Shared Decision Making in der Zahn-, Mund- und Kieferheilkunde

Zahnärzte sind Vorreiter

pr
In Sachen Patientenbeteiligung spielt die Zahnmedizin vor allem in der Prothetik eine Vorreiterrolle. Mehr Wahlfreiheit und eine Bandbreite von Therapien öffnen dem Patienten neue Wege und stellen die Weichen für ein verändertes, weil souveränes Arzt-Patienten-Verhältnis. Wer sich eigenverantwortlich entscheiden soll, braucht verlässliche Informationen. Dazu gibt es in der Zahnärzteschaft eine breite Palette von Möglichkeiten.

Docterbest und Doktor-Implantat liefern sich ein Preisgefecht im Internet, um in Sachen Zahnersatz eine Behandlung zu ersteigern. Über Plattformen wie www.2te-zahnarztmeinung.de, www.zahngebot.de oder www.zep24.de stellen Patienten einen Heil- und Kostenplan ein, Zahnärzte können daraufhin ihre Behandlungsangebote abgeben; wer am wenigsten verlangt, erhält vom Patienten den Zuschlag. Stiftung Warentest legte sogar einen Testbericht für Auktionsportale für Zahnersatz vor (test, 6/2006). „Gesundheit unterm Hammer“, titulierte „Spiegel online“ (22.5.2006). Auch Ärzte- und Zahnärzteverbände laufen Sturm gegen eine solche Taktik, dort spricht man von Unseriosität und von „Geiz-ist-geil-Mentalität“ gegenüber dem eigenen Körper.

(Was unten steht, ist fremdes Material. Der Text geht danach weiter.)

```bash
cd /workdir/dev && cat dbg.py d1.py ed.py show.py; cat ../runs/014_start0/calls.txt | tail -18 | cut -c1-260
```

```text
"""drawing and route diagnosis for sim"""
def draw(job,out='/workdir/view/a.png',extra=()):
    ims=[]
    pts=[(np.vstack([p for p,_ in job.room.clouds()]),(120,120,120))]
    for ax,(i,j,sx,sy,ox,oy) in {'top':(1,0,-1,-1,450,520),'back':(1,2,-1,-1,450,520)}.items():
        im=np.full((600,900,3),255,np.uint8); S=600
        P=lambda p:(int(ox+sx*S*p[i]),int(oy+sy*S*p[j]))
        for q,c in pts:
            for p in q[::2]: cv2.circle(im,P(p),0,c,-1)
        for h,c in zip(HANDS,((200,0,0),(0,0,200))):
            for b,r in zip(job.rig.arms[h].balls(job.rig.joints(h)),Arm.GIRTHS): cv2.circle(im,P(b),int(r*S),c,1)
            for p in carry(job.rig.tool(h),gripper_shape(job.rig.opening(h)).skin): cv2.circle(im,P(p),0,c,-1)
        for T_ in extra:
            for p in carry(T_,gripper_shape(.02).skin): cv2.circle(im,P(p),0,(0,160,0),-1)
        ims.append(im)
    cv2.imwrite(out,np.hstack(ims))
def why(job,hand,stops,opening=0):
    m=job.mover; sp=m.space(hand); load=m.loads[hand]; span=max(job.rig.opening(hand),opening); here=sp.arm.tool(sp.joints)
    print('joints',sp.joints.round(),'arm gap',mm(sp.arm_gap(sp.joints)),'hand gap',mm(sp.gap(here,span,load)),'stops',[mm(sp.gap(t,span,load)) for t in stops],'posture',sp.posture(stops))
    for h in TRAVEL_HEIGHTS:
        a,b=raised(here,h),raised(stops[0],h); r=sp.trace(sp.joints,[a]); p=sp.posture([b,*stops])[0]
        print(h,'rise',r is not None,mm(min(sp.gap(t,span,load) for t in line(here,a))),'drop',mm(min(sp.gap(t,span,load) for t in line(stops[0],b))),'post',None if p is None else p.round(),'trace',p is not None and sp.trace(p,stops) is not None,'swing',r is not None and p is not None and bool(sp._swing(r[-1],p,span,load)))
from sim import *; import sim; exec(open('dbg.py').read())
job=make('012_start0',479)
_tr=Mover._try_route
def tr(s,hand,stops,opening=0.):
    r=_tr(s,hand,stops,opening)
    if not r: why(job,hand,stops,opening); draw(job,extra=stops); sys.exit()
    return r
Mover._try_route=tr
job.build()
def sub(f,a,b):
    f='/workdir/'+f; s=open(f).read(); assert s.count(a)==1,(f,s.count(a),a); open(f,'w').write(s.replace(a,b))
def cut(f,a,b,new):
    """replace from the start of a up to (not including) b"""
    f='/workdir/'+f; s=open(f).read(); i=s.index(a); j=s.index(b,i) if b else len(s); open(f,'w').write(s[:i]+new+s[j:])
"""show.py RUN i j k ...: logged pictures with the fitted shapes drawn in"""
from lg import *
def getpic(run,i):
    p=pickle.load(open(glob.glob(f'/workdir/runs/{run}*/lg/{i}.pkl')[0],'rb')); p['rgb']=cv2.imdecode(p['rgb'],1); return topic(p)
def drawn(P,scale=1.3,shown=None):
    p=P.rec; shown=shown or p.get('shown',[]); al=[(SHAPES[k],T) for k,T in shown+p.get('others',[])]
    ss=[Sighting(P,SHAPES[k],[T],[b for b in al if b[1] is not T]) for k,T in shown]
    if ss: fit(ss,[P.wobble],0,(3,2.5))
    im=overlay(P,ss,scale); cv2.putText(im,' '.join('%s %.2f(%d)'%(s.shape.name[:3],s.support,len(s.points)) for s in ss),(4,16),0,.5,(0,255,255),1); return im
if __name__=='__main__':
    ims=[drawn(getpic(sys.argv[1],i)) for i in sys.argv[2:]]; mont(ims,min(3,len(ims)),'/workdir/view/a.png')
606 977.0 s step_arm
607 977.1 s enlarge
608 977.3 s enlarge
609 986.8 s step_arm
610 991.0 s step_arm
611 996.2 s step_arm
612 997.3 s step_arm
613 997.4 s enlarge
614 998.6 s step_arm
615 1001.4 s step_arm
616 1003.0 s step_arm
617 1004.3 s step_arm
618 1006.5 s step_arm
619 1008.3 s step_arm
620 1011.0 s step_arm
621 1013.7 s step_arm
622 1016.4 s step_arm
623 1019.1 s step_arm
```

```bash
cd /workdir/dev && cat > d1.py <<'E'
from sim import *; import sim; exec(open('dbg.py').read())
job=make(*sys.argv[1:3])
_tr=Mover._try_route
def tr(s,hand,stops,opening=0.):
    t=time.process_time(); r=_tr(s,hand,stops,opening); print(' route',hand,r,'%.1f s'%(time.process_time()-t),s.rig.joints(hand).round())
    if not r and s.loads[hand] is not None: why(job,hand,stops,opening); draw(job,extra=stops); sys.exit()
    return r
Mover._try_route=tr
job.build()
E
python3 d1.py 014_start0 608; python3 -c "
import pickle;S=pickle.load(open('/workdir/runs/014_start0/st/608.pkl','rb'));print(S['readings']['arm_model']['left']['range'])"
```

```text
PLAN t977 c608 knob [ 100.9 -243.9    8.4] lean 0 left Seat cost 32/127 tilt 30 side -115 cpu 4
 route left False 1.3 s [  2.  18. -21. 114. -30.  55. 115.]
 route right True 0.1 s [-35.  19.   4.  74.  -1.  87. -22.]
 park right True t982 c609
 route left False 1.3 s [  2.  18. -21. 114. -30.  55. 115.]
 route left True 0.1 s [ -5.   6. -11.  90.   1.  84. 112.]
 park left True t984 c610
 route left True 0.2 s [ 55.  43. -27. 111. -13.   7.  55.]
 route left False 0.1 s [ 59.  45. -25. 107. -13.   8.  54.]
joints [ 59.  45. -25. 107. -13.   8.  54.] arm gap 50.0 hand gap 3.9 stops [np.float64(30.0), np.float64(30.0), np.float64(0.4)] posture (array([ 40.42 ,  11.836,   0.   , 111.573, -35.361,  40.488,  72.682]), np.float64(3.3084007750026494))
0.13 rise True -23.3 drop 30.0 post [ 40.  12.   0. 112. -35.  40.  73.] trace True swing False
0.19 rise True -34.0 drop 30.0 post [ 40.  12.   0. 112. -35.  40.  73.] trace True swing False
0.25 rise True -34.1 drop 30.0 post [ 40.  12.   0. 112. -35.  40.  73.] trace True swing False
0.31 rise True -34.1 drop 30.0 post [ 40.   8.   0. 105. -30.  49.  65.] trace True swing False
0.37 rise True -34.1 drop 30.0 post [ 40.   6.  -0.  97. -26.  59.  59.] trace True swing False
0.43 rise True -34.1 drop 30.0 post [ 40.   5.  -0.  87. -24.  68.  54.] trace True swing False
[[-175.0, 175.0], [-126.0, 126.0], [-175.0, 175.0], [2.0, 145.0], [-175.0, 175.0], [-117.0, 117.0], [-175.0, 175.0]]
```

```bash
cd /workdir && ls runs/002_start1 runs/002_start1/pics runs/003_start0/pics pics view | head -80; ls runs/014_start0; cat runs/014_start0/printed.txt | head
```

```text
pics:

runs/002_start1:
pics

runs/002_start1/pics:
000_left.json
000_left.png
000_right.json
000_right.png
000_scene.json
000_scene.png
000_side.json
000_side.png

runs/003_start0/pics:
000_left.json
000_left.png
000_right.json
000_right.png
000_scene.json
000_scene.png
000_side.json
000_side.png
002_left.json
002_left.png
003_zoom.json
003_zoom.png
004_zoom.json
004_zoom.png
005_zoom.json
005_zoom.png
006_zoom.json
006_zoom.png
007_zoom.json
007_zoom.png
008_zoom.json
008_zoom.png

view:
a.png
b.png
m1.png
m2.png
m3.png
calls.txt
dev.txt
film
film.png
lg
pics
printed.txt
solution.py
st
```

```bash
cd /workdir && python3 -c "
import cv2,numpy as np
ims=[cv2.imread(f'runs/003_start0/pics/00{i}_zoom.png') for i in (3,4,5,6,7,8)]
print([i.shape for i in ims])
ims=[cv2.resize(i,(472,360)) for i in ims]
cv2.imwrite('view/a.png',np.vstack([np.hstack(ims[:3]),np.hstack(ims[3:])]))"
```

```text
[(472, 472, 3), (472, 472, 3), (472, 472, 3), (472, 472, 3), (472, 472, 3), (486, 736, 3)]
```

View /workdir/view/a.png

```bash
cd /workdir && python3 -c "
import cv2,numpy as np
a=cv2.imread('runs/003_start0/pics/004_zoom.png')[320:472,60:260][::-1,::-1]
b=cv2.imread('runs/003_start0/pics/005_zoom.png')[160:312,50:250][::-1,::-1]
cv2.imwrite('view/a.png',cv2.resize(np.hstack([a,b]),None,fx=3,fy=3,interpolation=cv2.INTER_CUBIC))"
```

Kostentransparenz und Entscheidungshilfen für die Behandlung – das ist manchem Patienten ein großes Anliegen. Zumal die erweiterte Wahlfreiheit mit der Einführung befundbezogener Festzuschüsse bei Zahnersatz im Jahre 2005 neue Wege öffnet. Was das Bedürfnis des Patienten nach verlässlichen Informationen angeht, herrscht noch eine Menge Aufklärungsbedarf. BZÄK und KZBV ist es ein wichtiges Anliegen, dass Patienten hochwertige und kostenfreie Beratungsangebote bekommen, um den berechtigten Wunsch nach Entscheidungshilfen und Kostentransparenz zu erfüllen. Dabei gilt es, problematischen Entwicklungen, wie einer risikobehafteten Behandlung im Ausland oder Angeboten in Internetportalen, eine qualitativ hochwertige Alternative entgegenzusetzen. Die auktionsähnlichen internetbasierten Bieterbörsen sind berufsrechtlich kritisch zu sehen, weil die damit verbundene Reduzierung des Arzt-Patienten- Verhältnisses der Vergewerblichung des zahnärztlichen Berufes Vorschub leistet. Zudem gibt der mitsteigernde Zahnarzt ein Angebot ab, ohne den Patienten zu kennen oder ihn selbst untersucht zu haben – was medizinisch bedenklich ist.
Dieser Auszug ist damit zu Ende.